Blake Neff | Reporter

A fact-checker for Rolling Stone attributed the magazine’s disastrous decision to trust Jackie Coakley to a “sense” that she was telling the truth.

This sense was so strong, she said, that they collectively decided to publish Coakley’s bogus account of a gang-rape at the University of Virginia (UVA) without interviewing any other supposed witnesses.

In November 2014, Rolling Stone published “A Rape on Campus,” a story by reporter Sabrina Erdely that recounted Coakley’s spectacular claim to have been raped by seven men at a fraternity party in 2012. The article sparked a wave of outrage, but follow-up reporting quickly exposed huge holes in Coakley’s story, and the article was eventually retracted.

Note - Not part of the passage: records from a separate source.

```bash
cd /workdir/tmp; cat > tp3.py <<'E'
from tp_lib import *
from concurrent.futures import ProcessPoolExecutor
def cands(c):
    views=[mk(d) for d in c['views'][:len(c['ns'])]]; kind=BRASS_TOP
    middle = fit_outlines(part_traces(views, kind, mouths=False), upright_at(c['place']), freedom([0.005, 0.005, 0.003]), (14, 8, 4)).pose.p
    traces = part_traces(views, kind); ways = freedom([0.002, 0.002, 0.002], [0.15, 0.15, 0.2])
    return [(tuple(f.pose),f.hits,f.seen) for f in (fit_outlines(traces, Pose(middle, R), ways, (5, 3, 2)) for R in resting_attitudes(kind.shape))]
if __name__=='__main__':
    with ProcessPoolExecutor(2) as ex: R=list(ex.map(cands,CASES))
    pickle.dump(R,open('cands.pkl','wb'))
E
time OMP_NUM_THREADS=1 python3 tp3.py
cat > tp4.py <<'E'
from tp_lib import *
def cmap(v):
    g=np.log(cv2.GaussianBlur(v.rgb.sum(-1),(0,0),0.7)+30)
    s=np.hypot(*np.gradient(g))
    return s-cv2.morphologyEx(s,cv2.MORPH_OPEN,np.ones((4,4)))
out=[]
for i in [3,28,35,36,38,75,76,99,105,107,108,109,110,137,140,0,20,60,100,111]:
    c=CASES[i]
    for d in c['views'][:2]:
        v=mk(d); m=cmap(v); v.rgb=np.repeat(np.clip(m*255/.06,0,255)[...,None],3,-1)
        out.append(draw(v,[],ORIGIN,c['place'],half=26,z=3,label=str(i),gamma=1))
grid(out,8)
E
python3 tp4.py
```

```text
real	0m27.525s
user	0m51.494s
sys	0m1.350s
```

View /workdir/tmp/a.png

Now, Rolling Stone is fighting a $7.5 million defamation lawsuit from UVA dean Nicole Eramo, who claims the article falsely portrayed her as indifferent to the plight of alleged rape victims.

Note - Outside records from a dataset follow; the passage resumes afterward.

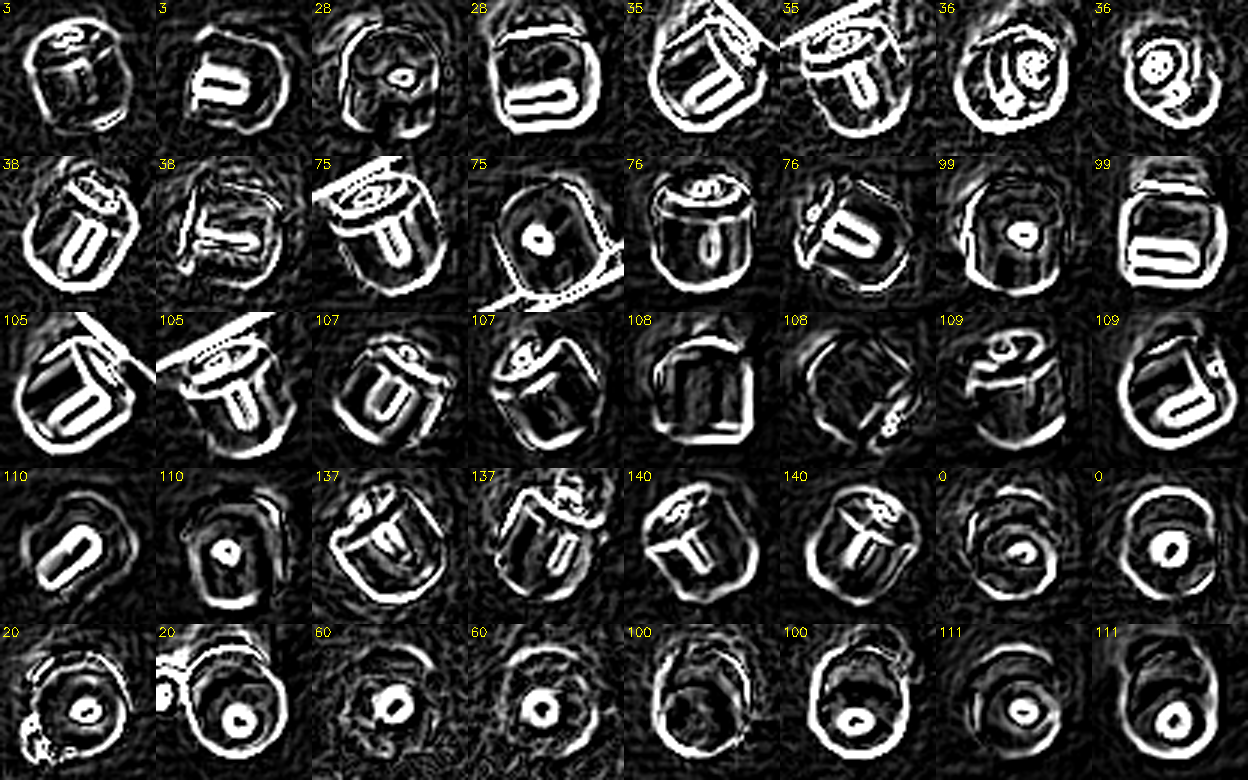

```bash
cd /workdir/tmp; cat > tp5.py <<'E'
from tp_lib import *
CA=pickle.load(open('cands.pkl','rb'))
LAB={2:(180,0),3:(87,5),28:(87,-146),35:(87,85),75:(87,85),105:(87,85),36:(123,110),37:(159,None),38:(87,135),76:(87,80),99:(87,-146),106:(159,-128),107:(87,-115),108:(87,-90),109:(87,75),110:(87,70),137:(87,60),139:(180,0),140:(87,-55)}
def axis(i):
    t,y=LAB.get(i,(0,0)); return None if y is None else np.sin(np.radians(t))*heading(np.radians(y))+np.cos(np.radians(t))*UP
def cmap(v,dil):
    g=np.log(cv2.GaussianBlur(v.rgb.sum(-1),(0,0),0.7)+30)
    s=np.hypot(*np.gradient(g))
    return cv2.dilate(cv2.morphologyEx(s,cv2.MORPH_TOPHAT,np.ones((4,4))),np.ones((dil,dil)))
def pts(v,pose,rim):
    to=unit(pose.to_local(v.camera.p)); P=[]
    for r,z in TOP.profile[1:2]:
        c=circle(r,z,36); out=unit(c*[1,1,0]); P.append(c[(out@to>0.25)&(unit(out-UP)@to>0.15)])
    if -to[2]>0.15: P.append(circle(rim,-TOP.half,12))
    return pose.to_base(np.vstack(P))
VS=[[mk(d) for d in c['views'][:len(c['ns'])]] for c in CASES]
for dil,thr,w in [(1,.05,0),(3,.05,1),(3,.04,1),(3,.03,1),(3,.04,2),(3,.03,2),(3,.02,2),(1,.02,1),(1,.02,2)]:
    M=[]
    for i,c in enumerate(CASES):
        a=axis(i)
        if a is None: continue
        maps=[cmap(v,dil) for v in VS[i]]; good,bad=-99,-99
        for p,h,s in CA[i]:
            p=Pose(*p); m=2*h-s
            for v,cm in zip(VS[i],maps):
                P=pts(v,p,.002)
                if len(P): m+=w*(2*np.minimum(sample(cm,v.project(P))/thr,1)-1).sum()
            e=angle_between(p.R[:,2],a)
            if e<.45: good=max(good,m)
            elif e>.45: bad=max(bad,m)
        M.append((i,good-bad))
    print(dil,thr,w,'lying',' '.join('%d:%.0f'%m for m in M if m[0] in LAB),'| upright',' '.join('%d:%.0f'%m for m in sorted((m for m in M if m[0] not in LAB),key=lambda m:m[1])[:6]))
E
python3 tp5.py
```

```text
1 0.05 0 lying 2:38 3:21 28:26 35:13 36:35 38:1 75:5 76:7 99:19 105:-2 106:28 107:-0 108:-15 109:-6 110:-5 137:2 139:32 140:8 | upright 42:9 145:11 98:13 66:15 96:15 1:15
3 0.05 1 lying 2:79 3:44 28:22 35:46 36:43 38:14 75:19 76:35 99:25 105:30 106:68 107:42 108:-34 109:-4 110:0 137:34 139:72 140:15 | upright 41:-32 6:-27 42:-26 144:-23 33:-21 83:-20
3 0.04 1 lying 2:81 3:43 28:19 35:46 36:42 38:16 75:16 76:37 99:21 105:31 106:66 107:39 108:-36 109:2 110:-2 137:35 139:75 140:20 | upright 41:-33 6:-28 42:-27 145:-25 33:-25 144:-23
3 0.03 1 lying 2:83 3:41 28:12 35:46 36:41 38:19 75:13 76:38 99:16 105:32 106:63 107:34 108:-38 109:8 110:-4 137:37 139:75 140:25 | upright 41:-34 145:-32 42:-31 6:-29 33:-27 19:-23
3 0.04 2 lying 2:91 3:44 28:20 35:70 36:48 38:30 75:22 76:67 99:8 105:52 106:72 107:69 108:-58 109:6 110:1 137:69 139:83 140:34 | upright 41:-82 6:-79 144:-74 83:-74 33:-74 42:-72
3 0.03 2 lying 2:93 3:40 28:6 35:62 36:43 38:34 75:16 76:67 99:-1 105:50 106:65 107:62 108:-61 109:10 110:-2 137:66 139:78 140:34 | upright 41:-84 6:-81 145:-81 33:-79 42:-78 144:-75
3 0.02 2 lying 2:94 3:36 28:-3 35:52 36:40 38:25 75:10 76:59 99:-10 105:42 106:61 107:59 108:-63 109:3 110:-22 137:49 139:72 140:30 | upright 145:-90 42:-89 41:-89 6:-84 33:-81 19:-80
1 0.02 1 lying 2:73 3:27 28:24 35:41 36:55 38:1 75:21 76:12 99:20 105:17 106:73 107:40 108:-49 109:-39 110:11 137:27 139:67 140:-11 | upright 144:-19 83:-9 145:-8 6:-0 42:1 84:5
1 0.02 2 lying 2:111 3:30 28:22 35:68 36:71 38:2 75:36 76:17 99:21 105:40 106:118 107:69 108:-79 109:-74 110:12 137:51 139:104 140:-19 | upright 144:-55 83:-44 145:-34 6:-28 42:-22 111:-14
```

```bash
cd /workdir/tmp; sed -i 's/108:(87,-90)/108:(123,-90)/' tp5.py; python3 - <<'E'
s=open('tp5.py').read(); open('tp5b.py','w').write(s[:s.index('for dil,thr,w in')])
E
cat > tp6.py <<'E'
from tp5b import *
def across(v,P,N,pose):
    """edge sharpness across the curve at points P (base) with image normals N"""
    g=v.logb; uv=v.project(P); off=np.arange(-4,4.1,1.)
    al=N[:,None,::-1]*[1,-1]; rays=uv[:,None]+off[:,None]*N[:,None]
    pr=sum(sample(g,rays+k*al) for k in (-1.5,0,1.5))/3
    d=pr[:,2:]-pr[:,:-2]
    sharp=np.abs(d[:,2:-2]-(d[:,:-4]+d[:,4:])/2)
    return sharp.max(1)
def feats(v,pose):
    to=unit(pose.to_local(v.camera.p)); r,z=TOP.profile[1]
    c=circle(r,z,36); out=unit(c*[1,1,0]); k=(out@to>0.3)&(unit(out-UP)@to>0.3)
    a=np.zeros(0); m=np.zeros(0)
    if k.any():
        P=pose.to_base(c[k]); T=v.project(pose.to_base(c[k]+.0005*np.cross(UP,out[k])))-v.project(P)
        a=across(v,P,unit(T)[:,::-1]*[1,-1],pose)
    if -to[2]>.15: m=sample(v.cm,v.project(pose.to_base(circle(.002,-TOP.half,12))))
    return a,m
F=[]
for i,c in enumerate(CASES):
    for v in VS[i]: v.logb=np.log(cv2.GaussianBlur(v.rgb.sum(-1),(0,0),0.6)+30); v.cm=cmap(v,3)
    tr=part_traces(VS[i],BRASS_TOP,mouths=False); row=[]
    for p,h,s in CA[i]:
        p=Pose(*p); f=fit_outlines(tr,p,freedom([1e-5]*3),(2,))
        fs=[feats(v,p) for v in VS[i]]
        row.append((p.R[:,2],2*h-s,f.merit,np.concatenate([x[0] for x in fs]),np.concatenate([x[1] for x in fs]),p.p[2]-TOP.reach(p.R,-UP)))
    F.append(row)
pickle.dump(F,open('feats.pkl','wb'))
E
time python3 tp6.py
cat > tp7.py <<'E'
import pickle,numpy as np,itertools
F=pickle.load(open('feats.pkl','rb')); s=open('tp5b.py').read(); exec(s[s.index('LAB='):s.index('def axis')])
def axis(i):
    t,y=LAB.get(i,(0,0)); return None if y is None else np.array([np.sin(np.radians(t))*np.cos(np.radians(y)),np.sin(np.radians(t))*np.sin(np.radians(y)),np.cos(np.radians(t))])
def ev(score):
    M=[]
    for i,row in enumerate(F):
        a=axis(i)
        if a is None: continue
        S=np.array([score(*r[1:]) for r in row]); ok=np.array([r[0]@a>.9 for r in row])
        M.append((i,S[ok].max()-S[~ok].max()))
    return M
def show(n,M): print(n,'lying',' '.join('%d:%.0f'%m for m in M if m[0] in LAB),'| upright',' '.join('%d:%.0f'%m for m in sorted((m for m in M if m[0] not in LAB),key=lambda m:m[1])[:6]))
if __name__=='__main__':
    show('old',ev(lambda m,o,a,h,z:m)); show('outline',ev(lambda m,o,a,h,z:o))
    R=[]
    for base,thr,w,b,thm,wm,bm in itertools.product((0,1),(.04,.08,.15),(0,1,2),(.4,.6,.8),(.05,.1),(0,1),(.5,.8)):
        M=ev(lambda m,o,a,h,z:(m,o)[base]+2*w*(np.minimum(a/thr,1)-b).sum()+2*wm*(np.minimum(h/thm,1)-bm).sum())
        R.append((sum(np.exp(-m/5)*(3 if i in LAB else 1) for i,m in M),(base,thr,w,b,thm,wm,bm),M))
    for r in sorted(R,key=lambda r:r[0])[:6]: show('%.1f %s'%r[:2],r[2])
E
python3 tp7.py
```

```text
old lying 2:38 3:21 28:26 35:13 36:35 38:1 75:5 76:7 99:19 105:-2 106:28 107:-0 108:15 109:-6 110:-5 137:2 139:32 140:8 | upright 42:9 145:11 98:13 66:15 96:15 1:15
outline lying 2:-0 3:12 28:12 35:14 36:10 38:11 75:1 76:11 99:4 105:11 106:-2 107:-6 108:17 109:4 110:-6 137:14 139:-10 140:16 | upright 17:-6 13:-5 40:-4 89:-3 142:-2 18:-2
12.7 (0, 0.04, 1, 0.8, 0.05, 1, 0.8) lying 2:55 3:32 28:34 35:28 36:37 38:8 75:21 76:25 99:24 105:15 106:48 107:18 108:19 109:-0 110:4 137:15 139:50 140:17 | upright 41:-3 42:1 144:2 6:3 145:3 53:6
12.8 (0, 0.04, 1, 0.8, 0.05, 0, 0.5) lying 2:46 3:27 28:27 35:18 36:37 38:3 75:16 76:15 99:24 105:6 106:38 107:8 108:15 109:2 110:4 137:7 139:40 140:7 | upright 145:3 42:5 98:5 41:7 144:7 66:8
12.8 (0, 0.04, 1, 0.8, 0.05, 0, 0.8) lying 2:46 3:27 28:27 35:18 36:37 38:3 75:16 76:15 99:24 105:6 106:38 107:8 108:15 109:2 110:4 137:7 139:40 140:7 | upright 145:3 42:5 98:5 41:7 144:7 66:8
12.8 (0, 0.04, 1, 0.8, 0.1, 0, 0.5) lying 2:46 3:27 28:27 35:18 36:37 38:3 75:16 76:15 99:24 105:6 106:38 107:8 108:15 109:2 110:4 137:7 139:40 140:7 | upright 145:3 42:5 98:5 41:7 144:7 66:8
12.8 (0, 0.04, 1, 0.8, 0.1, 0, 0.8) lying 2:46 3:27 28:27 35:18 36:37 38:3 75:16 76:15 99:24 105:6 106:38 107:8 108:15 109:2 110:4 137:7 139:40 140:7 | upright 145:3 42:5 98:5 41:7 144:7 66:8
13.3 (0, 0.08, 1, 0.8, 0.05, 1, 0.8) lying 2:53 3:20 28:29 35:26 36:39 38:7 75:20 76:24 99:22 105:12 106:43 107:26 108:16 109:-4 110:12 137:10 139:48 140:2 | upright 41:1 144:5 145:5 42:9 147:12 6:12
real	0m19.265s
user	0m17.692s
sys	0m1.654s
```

Tuesday, as part of that lawsuit, Rolling Stone fact-checker Elisabeth Garber-Paul testified that she, Erdely, and editor Sean Woods trusted Coakley so completely that they didn’t even bother trying to speak to several friends whom Coakley claimed were present the night she was raped.

Garber-Paul indicated that her trust in Coakley was rooted in the “great detail” of her story, and her apparent lack of any ulterior motive. Beyond that, though, Garber-Paul also suggested she just had a “sense” Coakley was being honest. (RELATED: UVA Jackie Is STILL Insisting She Was Gang-Raped)

“I had a sense she was reliving the worst moment of her life,” she said, according to local WVIR-TV.

Unfortunately for Rolling Stone, that “sense” proved to be disastrously wrong. Had the magazine bothered to reach out to Coakley’s friends, it would have quickly learned that she was known for spinning fantastic lies.

In addition to Garber-Paul, Tuesday’s trial proceedings also included a taped deposition by Kathryn Hendley, a former friend of Coakley who was called “Cindy” in Rolling Stone’s article. Despite knowing Hendley’s identity, Rolling Stone never attempted to contact her prior to the article’s publication, even though the article described her extremely negatively as a woman worried that reporting a friend’s gang-rape would keep her from being invited to parties.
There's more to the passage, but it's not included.